Find something to wonder about.
Find others to wonder with me.
I am fascinated by dust.
Not the sort I scrub off the table every day, but the kind that was once sand and lived in the Sahara Desert.
This dust is responsible for much of our Oxygen.
It does until you get the story. If you have seen this information, please forgive me, I find it so amazing, I have to share it.
I saw this information a while ago on the TV documentary One Strange Rock, narrated by Will Smith.
One Strange Rock tells the story of how life survives and thrives on planet Earth, as told by eight astronauts from their unique perspective of being away from Earth (for about 1000 days).
A few days ago, I saw the dust story again on and the TV documentary, Connections.
Here’s the story: Once upon a time, the Sahara was an ocean. This ocean was so large the United States would fit into it.

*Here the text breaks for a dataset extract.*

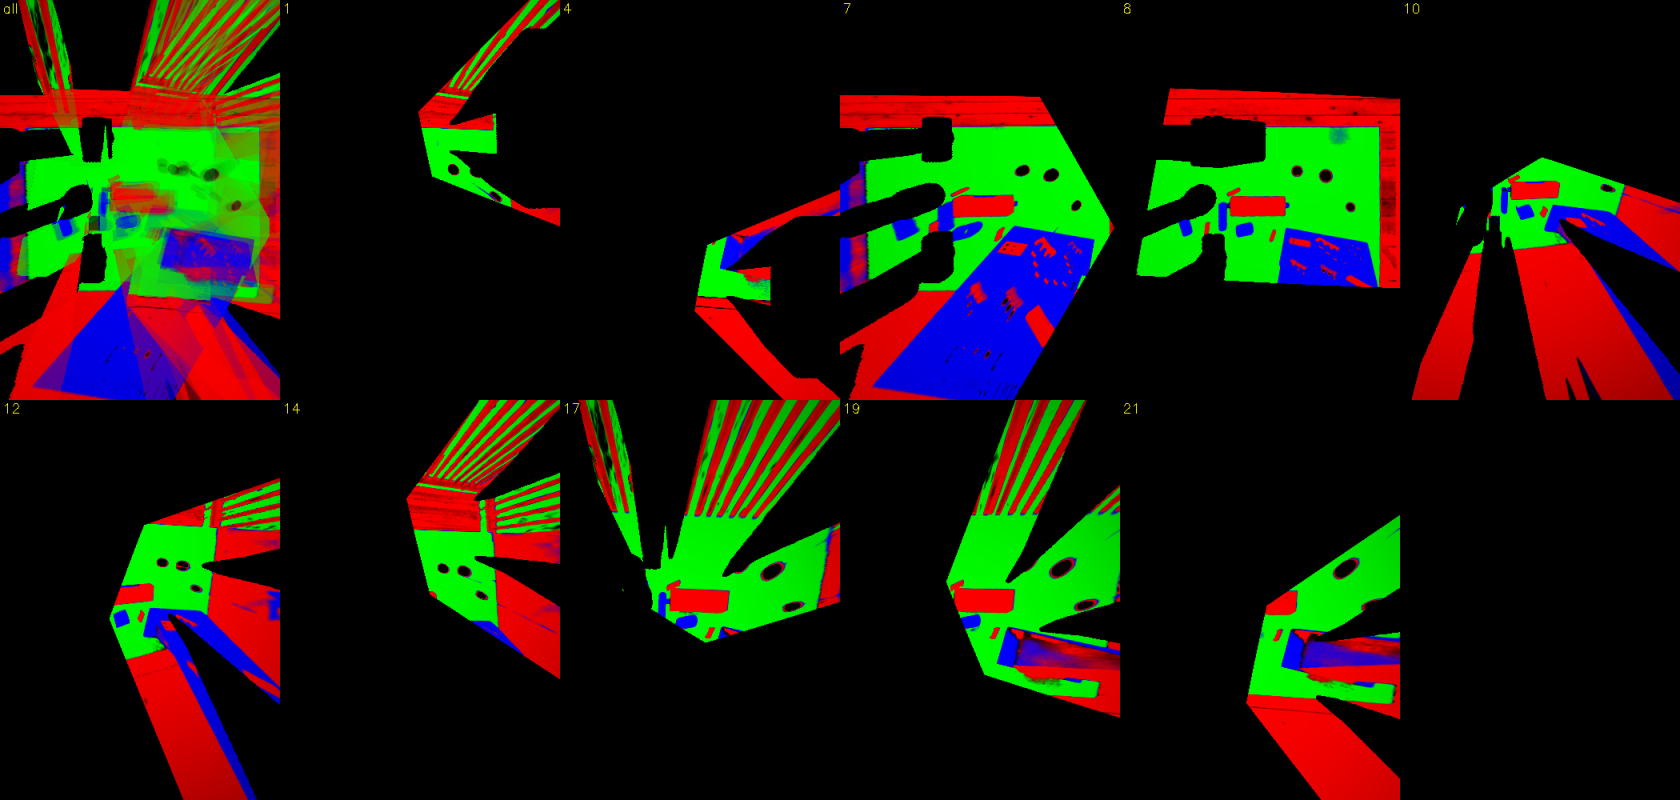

The ocean dried up, leaving behind sand, partially made up of an alga called diatoms. Diatoms are microscopic critters that live in glass houses—that is, their shells are made up of silica. You’ve heard of Diatomaceous Earth? It’s an extremely fine, highly nutritious form of sand. (Diatomaceous earth can help rid your dogs of fleas. Liberally dust their fur—the glass gums up the fleas chewing apparatus. I do not guarantee that you will have a flea-free dog, but you’ll have unhappy fleas. Fleas keep hatching, so you must treat the areas where they hatch as well.)
Back to the dust: The winds sweep across the Sahara, picking up this fine highly nutritious dust. The wind carries the dust over to the rain forest. There the rains wash it from the sky and onto the jungle floor.
One fantastic thing is that the amount of dust that drops daily is almost the same amount of nutrients that the rain forest loses daily when the rain leaches it from the soil.
The rain forest supplies a large amount of Oxygen, and viola’ there you have it, dust to O2.
There is also an advantage of the dust falling into the ocean. There it feeds the plankton that also supplies us with Oxygen.
Microscopic images of diatoms.
Light microscopes allow images
from outside the diatom.
Electron microscopes image the inside.
Sometimes a dust cloud thwarts hurricanes prone to begin on the shores of Africa and travel across the ocean hitting the Caribbean islands and Florida. The tiny particles work like bullets in the hurricanes, breaking them up. Unfortunately, not all hurricanes are neutralized. However, many are.
(Deadly Red tides are another matter. They are caused by toxic algae and are created by adverse ocean conditions. I’m not talking about those.)
I am totally in awe of how the Earth tends to balance itself.
I’m asking myself, does this information contribute to my blog, and to people’s lives?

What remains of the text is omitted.